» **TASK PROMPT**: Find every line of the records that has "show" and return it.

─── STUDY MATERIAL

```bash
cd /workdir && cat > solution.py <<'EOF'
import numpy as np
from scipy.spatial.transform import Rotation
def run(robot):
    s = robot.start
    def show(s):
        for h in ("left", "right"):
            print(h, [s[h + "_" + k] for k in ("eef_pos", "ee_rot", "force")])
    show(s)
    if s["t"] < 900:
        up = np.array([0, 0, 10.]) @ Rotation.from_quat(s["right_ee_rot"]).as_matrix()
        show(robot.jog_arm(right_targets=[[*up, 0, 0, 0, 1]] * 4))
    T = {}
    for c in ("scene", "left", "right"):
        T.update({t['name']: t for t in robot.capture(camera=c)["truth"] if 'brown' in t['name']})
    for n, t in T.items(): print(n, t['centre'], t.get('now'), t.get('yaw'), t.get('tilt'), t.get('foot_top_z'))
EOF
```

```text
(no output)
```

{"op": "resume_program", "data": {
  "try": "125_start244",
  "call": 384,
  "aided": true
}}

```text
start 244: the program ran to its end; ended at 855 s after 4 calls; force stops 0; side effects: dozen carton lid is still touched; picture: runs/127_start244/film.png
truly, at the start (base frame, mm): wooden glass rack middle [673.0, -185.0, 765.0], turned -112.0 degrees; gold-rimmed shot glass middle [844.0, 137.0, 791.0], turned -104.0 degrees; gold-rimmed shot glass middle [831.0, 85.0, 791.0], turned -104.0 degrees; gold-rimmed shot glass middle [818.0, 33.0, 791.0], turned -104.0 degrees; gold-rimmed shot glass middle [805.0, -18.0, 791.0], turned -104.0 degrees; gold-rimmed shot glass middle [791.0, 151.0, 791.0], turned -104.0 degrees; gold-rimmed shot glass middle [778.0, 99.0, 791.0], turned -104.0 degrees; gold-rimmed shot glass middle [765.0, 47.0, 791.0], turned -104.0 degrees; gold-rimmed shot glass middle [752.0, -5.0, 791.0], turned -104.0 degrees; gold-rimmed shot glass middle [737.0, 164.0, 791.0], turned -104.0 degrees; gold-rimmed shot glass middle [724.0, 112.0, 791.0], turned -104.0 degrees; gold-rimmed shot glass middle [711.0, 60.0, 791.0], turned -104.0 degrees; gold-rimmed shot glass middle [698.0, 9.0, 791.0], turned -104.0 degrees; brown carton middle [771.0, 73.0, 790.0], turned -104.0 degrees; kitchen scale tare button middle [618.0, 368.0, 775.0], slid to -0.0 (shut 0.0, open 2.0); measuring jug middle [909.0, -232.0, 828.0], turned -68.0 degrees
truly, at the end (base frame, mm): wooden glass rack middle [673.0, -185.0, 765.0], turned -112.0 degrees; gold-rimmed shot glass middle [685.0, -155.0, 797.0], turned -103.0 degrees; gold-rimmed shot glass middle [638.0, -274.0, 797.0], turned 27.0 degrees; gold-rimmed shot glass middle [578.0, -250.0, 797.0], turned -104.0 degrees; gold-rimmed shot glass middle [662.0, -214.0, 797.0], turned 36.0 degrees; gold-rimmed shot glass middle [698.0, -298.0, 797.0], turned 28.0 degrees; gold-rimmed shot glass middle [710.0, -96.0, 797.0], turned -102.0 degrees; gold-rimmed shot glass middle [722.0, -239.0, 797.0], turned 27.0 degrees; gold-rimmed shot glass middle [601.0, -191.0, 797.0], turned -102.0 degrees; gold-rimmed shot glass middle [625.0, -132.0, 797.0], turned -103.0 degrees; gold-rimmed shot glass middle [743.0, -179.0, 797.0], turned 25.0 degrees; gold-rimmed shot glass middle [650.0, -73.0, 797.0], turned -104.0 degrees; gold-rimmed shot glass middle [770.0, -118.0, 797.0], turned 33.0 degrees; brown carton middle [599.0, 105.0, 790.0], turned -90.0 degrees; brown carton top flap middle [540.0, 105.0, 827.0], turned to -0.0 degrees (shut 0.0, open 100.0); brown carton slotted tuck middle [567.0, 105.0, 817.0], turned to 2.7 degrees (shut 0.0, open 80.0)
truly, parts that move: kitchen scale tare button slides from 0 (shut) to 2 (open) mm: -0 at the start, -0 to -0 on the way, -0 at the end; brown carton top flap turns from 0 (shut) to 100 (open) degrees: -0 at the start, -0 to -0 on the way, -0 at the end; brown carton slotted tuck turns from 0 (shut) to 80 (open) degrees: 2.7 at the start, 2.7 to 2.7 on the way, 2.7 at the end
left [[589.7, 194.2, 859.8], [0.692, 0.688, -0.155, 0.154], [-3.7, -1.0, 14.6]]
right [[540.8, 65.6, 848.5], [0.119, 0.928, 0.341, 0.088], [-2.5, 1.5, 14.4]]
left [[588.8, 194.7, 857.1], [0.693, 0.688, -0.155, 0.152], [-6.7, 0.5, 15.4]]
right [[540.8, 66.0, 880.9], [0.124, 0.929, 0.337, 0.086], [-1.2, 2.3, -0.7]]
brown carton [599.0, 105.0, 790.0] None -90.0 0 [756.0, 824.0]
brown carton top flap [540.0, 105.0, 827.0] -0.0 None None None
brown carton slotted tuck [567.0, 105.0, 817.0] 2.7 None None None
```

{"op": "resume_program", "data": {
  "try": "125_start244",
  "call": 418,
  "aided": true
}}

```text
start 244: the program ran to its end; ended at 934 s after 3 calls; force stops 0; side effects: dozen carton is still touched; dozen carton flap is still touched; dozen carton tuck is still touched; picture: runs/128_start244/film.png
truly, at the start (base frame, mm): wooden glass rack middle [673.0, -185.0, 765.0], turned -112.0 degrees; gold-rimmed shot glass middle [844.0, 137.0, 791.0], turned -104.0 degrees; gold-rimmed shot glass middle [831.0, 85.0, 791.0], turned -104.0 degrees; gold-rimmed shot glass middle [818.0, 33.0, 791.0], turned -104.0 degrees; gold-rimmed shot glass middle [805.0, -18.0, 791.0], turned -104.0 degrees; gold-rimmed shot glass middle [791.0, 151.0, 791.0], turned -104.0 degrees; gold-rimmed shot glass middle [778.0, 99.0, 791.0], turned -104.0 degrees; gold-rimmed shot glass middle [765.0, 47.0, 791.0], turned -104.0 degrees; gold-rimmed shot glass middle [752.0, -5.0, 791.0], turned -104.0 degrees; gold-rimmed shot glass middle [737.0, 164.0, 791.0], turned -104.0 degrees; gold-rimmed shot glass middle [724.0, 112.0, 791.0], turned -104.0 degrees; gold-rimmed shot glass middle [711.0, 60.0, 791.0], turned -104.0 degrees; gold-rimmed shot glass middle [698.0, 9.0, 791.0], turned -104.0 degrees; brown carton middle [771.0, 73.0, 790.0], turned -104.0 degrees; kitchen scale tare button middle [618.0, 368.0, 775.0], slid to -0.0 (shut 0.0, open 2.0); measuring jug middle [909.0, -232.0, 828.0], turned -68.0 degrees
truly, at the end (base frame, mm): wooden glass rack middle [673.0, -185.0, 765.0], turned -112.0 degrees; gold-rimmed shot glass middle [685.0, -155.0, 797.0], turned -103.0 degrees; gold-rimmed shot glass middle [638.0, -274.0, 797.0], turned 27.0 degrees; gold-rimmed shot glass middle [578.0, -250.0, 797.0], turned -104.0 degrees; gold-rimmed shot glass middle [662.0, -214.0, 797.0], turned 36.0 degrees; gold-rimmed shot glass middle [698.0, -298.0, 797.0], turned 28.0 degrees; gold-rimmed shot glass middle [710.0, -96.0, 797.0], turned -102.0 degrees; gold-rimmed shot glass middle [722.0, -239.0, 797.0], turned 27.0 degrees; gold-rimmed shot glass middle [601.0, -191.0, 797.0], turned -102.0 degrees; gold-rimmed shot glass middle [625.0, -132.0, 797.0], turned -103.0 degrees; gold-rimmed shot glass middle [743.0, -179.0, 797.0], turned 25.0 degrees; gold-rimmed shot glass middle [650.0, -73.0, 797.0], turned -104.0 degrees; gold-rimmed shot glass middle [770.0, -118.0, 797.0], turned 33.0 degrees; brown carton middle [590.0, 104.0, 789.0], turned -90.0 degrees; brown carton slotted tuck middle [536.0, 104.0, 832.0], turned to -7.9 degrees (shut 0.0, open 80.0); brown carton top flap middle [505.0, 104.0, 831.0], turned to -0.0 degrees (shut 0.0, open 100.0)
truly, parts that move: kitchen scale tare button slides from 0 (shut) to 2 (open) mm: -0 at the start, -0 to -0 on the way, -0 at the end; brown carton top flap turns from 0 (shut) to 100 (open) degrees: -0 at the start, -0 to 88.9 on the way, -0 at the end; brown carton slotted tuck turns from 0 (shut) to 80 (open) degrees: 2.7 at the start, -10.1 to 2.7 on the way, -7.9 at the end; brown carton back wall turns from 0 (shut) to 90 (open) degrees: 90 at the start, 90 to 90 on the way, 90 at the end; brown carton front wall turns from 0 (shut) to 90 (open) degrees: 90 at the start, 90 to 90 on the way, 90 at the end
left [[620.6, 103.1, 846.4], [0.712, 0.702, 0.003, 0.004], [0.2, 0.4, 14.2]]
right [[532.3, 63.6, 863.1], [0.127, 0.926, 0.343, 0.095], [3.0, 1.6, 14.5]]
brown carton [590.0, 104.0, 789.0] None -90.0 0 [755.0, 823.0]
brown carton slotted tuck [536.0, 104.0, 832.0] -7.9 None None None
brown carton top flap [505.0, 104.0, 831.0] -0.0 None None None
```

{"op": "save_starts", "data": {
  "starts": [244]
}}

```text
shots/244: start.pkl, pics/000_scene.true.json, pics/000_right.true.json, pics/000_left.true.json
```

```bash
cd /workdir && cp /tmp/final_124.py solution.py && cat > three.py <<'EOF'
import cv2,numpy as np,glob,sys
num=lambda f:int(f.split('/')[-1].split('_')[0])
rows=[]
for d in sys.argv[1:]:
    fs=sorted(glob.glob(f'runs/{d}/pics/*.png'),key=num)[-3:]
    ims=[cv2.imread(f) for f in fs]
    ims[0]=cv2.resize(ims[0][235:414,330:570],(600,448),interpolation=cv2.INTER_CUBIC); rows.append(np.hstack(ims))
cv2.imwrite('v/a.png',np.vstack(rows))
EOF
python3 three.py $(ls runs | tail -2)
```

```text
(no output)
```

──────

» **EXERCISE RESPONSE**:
    def show(s):
    show(s)
        show(robot.jog_arm(right_targets=[[*up, 0, 0, 0, 1]] * 4))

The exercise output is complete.